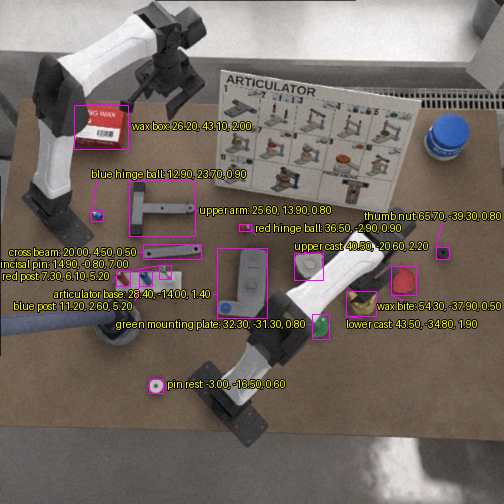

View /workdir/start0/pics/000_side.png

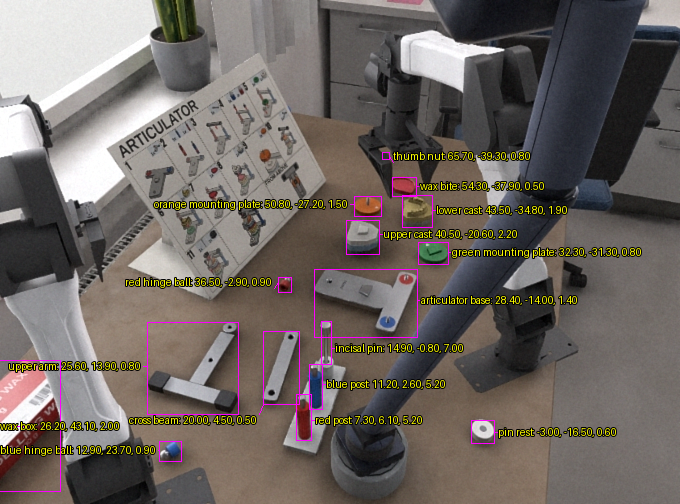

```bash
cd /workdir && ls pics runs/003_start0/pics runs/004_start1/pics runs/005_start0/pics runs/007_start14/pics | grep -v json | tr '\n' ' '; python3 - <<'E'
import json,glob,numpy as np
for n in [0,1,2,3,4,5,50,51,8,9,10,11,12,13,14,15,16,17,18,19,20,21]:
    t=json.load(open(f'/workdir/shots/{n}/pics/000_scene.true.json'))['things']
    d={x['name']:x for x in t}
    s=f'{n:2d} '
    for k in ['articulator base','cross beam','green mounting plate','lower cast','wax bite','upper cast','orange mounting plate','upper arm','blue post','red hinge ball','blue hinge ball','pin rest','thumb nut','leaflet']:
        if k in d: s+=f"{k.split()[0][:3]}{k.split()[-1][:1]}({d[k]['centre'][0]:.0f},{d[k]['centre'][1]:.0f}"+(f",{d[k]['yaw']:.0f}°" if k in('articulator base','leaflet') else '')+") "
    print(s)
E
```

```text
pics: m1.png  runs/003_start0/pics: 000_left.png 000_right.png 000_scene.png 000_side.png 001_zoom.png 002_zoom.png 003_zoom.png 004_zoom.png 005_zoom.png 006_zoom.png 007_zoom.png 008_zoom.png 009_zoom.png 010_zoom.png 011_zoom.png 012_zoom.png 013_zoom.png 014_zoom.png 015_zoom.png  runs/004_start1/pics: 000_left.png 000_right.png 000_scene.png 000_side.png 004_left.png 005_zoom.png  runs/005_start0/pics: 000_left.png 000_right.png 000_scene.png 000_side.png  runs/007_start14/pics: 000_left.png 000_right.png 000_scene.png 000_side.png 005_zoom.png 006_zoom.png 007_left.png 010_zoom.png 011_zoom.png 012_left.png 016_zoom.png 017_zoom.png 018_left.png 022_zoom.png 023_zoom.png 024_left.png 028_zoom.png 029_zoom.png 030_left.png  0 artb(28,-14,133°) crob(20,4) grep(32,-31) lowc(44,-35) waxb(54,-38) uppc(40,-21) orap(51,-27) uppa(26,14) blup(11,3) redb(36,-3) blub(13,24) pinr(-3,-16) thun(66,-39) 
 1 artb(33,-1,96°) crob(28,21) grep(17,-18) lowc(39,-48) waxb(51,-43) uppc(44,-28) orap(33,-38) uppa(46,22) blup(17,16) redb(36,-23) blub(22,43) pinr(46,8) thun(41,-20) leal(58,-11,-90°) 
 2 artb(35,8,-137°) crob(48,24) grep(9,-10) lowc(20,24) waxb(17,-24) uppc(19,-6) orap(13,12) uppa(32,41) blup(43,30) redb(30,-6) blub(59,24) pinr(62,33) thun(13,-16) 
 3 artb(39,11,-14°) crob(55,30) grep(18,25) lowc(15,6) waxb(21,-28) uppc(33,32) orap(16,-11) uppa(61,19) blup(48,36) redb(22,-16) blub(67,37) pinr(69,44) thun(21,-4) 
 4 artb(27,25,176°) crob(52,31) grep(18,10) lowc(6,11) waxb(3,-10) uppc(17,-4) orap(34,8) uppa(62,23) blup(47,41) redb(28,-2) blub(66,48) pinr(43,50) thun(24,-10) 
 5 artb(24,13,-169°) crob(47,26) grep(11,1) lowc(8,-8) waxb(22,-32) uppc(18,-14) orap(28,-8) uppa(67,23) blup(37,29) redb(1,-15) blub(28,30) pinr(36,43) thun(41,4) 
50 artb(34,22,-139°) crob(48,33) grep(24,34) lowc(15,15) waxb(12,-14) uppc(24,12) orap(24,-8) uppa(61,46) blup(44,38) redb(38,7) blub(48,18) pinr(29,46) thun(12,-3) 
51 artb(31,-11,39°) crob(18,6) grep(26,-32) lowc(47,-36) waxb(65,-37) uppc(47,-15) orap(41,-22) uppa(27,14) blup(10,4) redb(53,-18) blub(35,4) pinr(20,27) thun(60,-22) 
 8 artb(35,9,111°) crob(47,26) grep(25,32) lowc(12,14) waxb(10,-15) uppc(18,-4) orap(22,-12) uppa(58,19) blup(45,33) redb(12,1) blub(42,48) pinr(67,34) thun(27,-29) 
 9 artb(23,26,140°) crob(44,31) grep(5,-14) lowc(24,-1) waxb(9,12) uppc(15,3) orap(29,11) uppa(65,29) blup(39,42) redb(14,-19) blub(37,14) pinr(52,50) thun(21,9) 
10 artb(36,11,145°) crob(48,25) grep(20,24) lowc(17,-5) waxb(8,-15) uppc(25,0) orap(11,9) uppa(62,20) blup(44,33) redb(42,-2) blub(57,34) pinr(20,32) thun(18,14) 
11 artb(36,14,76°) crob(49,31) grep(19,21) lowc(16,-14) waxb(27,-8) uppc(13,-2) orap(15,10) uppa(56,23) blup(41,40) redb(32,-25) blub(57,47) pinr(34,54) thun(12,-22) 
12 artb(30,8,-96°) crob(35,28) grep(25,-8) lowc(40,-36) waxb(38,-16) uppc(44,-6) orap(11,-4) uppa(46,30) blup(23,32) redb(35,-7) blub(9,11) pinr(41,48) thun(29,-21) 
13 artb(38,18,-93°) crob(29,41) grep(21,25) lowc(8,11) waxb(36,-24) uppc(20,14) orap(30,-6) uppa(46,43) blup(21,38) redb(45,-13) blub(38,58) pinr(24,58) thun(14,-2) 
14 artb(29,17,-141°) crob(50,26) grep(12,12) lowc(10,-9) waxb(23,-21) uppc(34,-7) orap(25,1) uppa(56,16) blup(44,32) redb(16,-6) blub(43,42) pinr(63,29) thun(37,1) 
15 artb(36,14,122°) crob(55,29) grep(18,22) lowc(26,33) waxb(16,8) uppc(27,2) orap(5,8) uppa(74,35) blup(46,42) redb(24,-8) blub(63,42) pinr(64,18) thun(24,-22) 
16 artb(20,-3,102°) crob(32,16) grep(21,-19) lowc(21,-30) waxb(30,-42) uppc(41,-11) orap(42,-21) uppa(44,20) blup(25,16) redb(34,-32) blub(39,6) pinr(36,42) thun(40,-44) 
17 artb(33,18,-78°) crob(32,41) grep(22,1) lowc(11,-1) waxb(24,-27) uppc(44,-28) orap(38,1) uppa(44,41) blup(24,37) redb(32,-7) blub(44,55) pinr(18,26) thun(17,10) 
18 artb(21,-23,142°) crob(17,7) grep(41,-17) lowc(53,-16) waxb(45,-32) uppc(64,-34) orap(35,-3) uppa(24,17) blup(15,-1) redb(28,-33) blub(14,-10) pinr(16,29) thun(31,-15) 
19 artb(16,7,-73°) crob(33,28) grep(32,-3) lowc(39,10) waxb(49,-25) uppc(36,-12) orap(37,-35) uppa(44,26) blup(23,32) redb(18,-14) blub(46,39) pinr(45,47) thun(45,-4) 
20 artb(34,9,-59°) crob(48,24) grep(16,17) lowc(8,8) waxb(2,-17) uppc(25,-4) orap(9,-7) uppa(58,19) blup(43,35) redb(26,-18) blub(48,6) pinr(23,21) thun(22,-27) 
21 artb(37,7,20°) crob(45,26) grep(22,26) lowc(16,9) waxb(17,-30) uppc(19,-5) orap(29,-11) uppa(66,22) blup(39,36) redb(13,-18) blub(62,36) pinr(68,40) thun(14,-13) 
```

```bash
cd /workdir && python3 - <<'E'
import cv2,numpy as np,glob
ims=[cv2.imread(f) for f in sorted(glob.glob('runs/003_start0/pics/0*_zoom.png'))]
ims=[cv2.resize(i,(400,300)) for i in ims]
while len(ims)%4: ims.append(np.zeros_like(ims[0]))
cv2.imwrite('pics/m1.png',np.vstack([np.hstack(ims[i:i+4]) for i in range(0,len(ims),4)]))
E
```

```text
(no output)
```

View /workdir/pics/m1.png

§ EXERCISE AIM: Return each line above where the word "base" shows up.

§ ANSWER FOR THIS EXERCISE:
    for k in ['articulator base','cross beam','green mounting plate','lower cast','wax bite','upper cast','orange mounting plate','upper arm','blue post','red hinge ball','blue hinge ball','pin rest','thumb nut','leaflet']:
        if k in d: s+=f"{k.split()[0][:3]}{k.split()[-1][:1]}({d[k]['centre'][0]:.0f},{d[k]['centre'][1]:.0f}"+(f",{d[k]['yaw']:.0f}°" if k in('articulator base','leaflet') else '')+") "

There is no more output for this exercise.